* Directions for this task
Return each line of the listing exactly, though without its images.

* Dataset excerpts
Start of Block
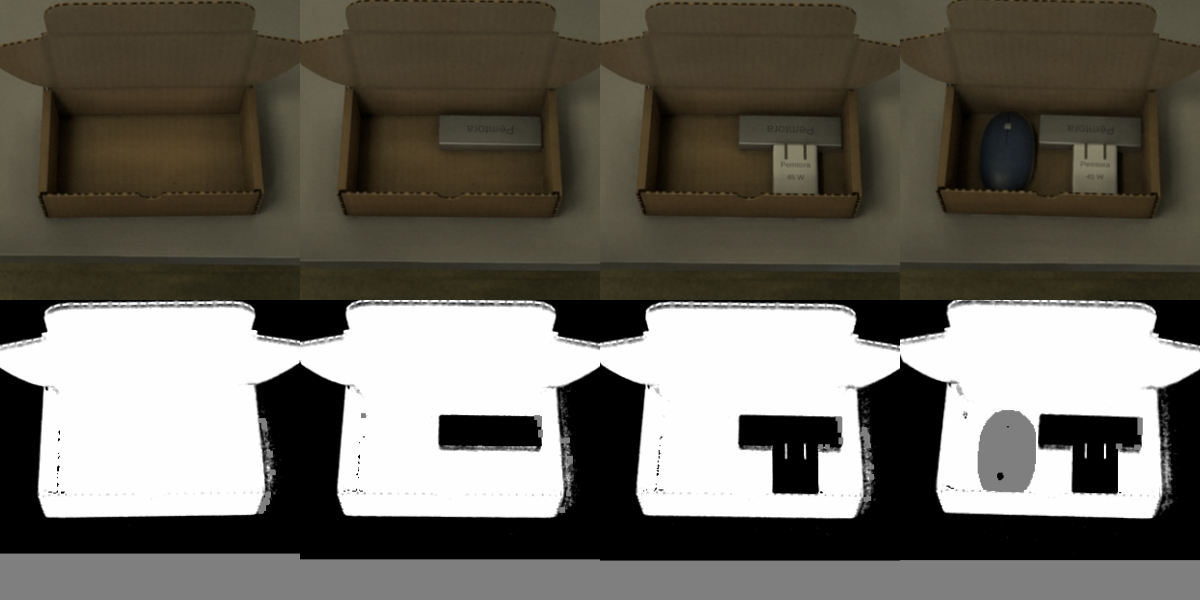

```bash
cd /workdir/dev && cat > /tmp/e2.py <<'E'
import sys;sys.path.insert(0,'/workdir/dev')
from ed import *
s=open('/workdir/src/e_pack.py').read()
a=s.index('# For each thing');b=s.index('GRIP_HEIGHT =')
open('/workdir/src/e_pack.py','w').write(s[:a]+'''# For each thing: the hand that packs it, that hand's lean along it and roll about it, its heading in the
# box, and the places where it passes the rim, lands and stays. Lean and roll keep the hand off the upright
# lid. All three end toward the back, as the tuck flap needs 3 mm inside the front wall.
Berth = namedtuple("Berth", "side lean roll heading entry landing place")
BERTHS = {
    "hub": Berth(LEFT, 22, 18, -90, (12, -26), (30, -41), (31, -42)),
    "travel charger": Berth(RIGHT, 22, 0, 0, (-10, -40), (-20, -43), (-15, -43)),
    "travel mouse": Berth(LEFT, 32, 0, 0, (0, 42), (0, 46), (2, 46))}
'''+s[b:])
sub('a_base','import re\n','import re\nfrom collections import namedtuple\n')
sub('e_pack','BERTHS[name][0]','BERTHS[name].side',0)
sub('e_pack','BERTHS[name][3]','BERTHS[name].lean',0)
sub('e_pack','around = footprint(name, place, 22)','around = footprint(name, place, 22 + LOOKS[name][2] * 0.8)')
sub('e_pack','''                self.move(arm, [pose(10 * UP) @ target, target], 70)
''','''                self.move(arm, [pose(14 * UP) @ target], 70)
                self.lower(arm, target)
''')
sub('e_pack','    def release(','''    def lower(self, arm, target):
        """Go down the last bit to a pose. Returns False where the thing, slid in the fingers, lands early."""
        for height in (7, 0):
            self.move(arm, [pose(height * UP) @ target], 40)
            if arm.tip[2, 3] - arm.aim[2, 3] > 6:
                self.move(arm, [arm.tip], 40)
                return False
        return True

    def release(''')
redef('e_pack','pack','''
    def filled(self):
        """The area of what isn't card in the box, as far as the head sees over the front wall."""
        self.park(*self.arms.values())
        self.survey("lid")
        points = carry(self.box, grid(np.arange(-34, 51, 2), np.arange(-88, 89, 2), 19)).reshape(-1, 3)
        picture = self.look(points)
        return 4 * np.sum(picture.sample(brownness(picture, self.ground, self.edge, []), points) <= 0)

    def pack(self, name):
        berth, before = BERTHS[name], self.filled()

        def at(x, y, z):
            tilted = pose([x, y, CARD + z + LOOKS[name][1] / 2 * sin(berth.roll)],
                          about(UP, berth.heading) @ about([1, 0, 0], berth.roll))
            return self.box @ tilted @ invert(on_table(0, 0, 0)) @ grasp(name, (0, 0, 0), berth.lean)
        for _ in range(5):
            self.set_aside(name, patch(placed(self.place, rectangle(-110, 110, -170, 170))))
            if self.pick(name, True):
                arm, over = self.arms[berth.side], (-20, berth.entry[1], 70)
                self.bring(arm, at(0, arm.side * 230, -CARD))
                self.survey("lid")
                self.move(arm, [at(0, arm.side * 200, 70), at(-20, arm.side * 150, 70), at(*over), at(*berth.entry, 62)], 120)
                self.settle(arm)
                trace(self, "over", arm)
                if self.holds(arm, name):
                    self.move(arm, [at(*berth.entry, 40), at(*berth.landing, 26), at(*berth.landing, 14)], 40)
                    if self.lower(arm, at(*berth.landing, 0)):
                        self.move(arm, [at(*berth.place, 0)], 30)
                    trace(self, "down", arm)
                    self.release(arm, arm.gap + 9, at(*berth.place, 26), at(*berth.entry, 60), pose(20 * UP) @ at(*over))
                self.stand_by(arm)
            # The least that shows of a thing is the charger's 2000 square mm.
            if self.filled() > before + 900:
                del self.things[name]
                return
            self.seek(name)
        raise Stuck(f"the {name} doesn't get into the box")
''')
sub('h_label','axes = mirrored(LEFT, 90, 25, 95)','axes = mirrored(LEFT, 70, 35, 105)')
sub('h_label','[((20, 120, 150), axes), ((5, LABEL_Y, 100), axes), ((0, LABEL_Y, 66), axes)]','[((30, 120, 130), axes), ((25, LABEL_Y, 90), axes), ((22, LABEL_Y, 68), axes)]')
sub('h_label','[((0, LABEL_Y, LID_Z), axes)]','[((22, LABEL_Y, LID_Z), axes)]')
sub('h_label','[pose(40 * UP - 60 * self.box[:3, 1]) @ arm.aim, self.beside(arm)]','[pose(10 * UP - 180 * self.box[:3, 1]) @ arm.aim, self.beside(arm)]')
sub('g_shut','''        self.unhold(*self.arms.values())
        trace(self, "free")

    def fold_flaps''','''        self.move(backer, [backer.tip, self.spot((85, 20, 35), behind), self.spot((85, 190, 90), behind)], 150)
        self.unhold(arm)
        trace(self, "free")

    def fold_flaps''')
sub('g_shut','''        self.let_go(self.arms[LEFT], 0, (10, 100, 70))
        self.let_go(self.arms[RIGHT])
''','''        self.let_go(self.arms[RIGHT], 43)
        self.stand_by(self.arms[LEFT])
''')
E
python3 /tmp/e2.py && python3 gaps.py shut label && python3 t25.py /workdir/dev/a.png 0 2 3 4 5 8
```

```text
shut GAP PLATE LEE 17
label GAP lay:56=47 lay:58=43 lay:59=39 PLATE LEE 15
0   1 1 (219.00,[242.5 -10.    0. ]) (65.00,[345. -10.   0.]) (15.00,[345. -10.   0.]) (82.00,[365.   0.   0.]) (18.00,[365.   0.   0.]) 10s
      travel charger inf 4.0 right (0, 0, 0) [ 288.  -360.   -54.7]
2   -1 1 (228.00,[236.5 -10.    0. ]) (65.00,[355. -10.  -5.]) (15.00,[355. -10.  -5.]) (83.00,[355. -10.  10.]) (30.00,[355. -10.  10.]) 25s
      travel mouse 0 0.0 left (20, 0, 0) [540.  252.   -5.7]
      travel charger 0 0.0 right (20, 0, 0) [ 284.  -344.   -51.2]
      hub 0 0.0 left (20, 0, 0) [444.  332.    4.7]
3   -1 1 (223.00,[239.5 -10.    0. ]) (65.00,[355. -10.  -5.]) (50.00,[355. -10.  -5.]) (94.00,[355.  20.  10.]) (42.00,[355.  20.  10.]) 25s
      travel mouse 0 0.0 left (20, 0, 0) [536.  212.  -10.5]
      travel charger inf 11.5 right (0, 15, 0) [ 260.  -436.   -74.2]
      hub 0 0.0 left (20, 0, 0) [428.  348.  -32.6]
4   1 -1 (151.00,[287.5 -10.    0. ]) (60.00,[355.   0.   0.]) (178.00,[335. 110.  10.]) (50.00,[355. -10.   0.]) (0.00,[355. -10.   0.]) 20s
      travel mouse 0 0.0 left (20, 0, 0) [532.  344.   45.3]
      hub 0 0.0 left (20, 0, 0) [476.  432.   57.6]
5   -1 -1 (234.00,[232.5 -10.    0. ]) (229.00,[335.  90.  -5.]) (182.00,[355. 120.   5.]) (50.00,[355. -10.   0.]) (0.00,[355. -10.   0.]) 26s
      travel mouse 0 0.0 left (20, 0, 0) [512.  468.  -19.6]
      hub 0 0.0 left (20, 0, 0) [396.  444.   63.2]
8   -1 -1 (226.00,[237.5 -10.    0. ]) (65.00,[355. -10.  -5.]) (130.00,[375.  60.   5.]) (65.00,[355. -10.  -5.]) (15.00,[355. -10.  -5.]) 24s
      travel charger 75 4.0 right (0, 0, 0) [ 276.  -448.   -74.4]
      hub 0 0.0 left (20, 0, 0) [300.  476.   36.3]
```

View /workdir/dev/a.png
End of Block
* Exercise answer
```bash
cd /workdir/dev && cat > /tmp/e2.py <<'E'
import sys;sys.path.insert(0,'/workdir/dev')
from ed import *
s=open('/workdir/src/e_pack.py').read()
a=s.index('# For each thing');b=s.index('GRIP_HEIGHT =')
open('/workdir/src/e_pack.py','w').write(s[:a]+'''# For each thing: the hand that packs it, that hand's lean along it and roll about it, its heading in the
# box, and the places where it passes the rim, lands and stays. Lean and roll keep the hand off the upright
# lid. All three end toward the back, as the tuck flap needs 3 mm inside the front wall.
Berth = namedtuple("Berth", "side lean roll heading entry landing place")
BERTHS = {
    "hub": Berth(LEFT, 22, 18, -90, (12, -26), (30, -41), (31, -42)),
    "travel charger": Berth(RIGHT, 22, 0, 0, (-10, -40), (-20, -43), (-15, -43)),
    "travel mouse": Berth(LEFT, 32, 0, 0, (0, 42), (0, 46), (2, 46))}
'''+s[b:])
sub('a_base','import re\n','import re\nfrom collections import namedtuple\n')
sub('e_pack','BERTHS[name][0]','BERTHS[name].side',0)
sub('e_pack','BERTHS[name][3]','BERTHS[name].lean',0)
sub('e_pack','around = footprint(name, place, 22)','around = footprint(name, place, 22 + LOOKS[name][2] * 0.8)')
sub('e_pack','''                self.move(arm, [pose(10 * UP) @ target, target], 70)
''','''                self.move(arm, [pose(14 * UP) @ target], 70)
                self.lower(arm, target)
''')
sub('e_pack','    def release(','''    def lower(self, arm, target):
        """Go down the last bit to a pose. Returns False where the thing, slid in the fingers, lands early."""
        for height in (7, 0):
            self.move(arm, [pose(height * UP) @ target], 40)
            if arm.tip[2, 3] - arm.aim[2, 3] > 6:
                self.move(arm, [arm.tip], 40)
                return False
        return True

    def release(''')
redef('e_pack','pack','''
    def filled(self):
        """The area of what isn't card in the box, as far as the head sees over the front wall."""
        self.park(*self.arms.values())
        self.survey("lid")
        points = carry(self.box, grid(np.arange(-34, 51, 2), np.arange(-88, 89, 2), 19)).reshape(-1, 3)
        picture = self.look(points)
        return 4 * np.sum(picture.sample(brownness(picture, self.ground, self.edge, []), points) <= 0)

    def pack(self, name):
        berth, before = BERTHS[name], self.filled()

        def at(x, y, z):
            tilted = pose([x, y, CARD + z + LOOKS[name][1] / 2 * sin(berth.roll)],
                          about(UP, berth.heading) @ about([1, 0, 0], berth.roll))
            return self.box @ tilted @ invert(on_table(0, 0, 0)) @ grasp(name, (0, 0, 0), berth.lean)
        for _ in range(5):
            self.set_aside(name, patch(placed(self.place, rectangle(-110, 110, -170, 170))))
            if self.pick(name, True):
                arm, over = self.arms[berth.side], (-20, berth.entry[1], 70)
                self.bring(arm, at(0, arm.side * 230, -CARD))
                self.survey("lid")
                self.move(arm, [at(0, arm.side * 200, 70), at(-20, arm.side * 150, 70), at(*over), at(*berth.entry, 62)], 120)
                self.settle(arm)
                trace(self, "over", arm)
                if self.holds(arm, name):
                    self.move(arm, [at(*berth.entry, 40), at(*berth.landing, 26), at(*berth.landing, 14)], 40)
                    if self.lower(arm, at(*berth.landing, 0)):
                        self.move(arm, [at(*berth.place, 0)], 30)
                    trace(self, "down", arm)
                    self.release(arm, arm.gap + 9, at(*berth.place, 26), at(*berth.entry, 60), pose(20 * UP) @ at(*over))
                self.stand_by(arm)
            # The least that shows of a thing is the charger's 2000 square mm.
            if self.filled() > before + 900:
                del self.things[name]
                return
            self.seek(name)
        raise Stuck(f"the {name} doesn't get into the box")
''')
sub('h_label','axes = mirrored(LEFT, 90, 25, 95)','axes = mirrored(LEFT, 70, 35, 105)')
sub('h_label','[((20, 120, 150), axes), ((5, LABEL_Y, 100), axes), ((0, LABEL_Y, 66), axes)]','[((30, 120, 130), axes), ((25, LABEL_Y, 90), axes), ((22, LABEL_Y, 68), axes)]')
sub('h_label','[((0, LABEL_Y, LID_Z), axes)]','[((22, LABEL_Y, LID_Z), axes)]')
sub('h_label','[pose(40 * UP - 60 * self.box[:3, 1]) @ arm.aim, self.beside(arm)]','[pose(10 * UP - 180 * self.box[:3, 1]) @ arm.aim, self.beside(arm)]')
sub('g_shut','''        self.unhold(*self.arms.values())
        trace(self, "free")

    def fold_flaps''','''        self.move(backer, [backer.tip, self.spot((85, 20, 35), behind), self.spot((85, 190, 90), behind)], 150)
        self.unhold(arm)
        trace(self, "free")

    def fold_flaps''')
sub('g_shut','''        self.let_go(self.arms[LEFT], 0, (10, 100, 70))
        self.let_go(self.arms[RIGHT])
''','''        self.let_go(self.arms[RIGHT], 43)
        self.stand_by(self.arms[LEFT])
''')
E
python3 /tmp/e2.py && python3 gaps.py shut label && python3 t25.py /workdir/dev/a.png 0 2 3 4 5 8
```

```text
shut GAP PLATE LEE 17
label GAP lay:56=47 lay:58=43 lay:59=39 PLATE LEE 15
0   1 1 (219.00,[242.5 -10.    0. ]) (65.00,[345. -10.   0.]) (15.00,[345. -10.   0.]) (82.00,[365.   0.   0.]) (18.00,[365.   0.   0.]) 10s
      travel charger inf 4.0 right (0, 0, 0) [ 288.  -360.   -54.7]
2   -1 1 (228.00,[236.5 -10.    0. ]) (65.00,[355. -10.  -5.]) (15.00,[355. -10.  -5.]) (83.00,[355. -10.  10.]) (30.00,[355. -10.  10.]) 25s
      travel mouse 0 0.0 left (20, 0, 0) [540.  252.   -5.7]
      travel charger 0 0.0 right (20, 0, 0) [ 284.  -344.   -51.2]
      hub 0 0.0 left (20, 0, 0) [444.  332.    4.7]
3   -1 1 (223.00,[239.5 -10.    0. ]) (65.00,[355. -10.  -5.]) (50.00,[355. -10.  -5.]) (94.00,[355.  20.  10.]) (42.00,[355.  20.  10.]) 25s
      travel mouse 0 0.0 left (20, 0, 0) [536.  212.  -10.5]
      travel charger inf 11.5 right (0, 15, 0) [ 260.  -436.   -74.2]
      hub 0 0.0 left (20, 0, 0) [428.  348.  -32.6]
4   1 -1 (151.00,[287.5 -10.    0. ]) (60.00,[355.   0.   0.]) (178.00,[335. 110.  10.]) (50.00,[355. -10.   0.]) (0.00,[355. -10.   0.]) 20s
      travel mouse 0 0.0 left (20, 0, 0) [532.  344.   45.3]
      hub 0 0.0 left (20, 0, 0) [476.  432.   57.6]
5   -1 -1 (234.00,[232.5 -10.    0. ]) (229.00,[335.  90.  -5.]) (182.00,[355. 120.   5.]) (50.00,[355. -10.   0.]) (0.00,[355. -10.   0.]) 26s
      travel mouse 0 0.0 left (20, 0, 0) [512.  468.  -19.6]
      hub 0 0.0 left (20, 0, 0) [396.  444.   63.2]
8   -1 -1 (226.00,[237.5 -10.    0. ]) (65.00,[355. -10.  -5.]) (130.00,[375.  60.   5.]) (65.00,[355. -10.  -5.]) (15.00,[355. -10.  -5.]) 24s
      travel charger 75 4.0 right (0, 0, 0) [ 276.  -448.   -74.4]
      hub 0 0.0 left (20, 0, 0) [300.  476.   36.3]
```

View /workdir/dev/a.png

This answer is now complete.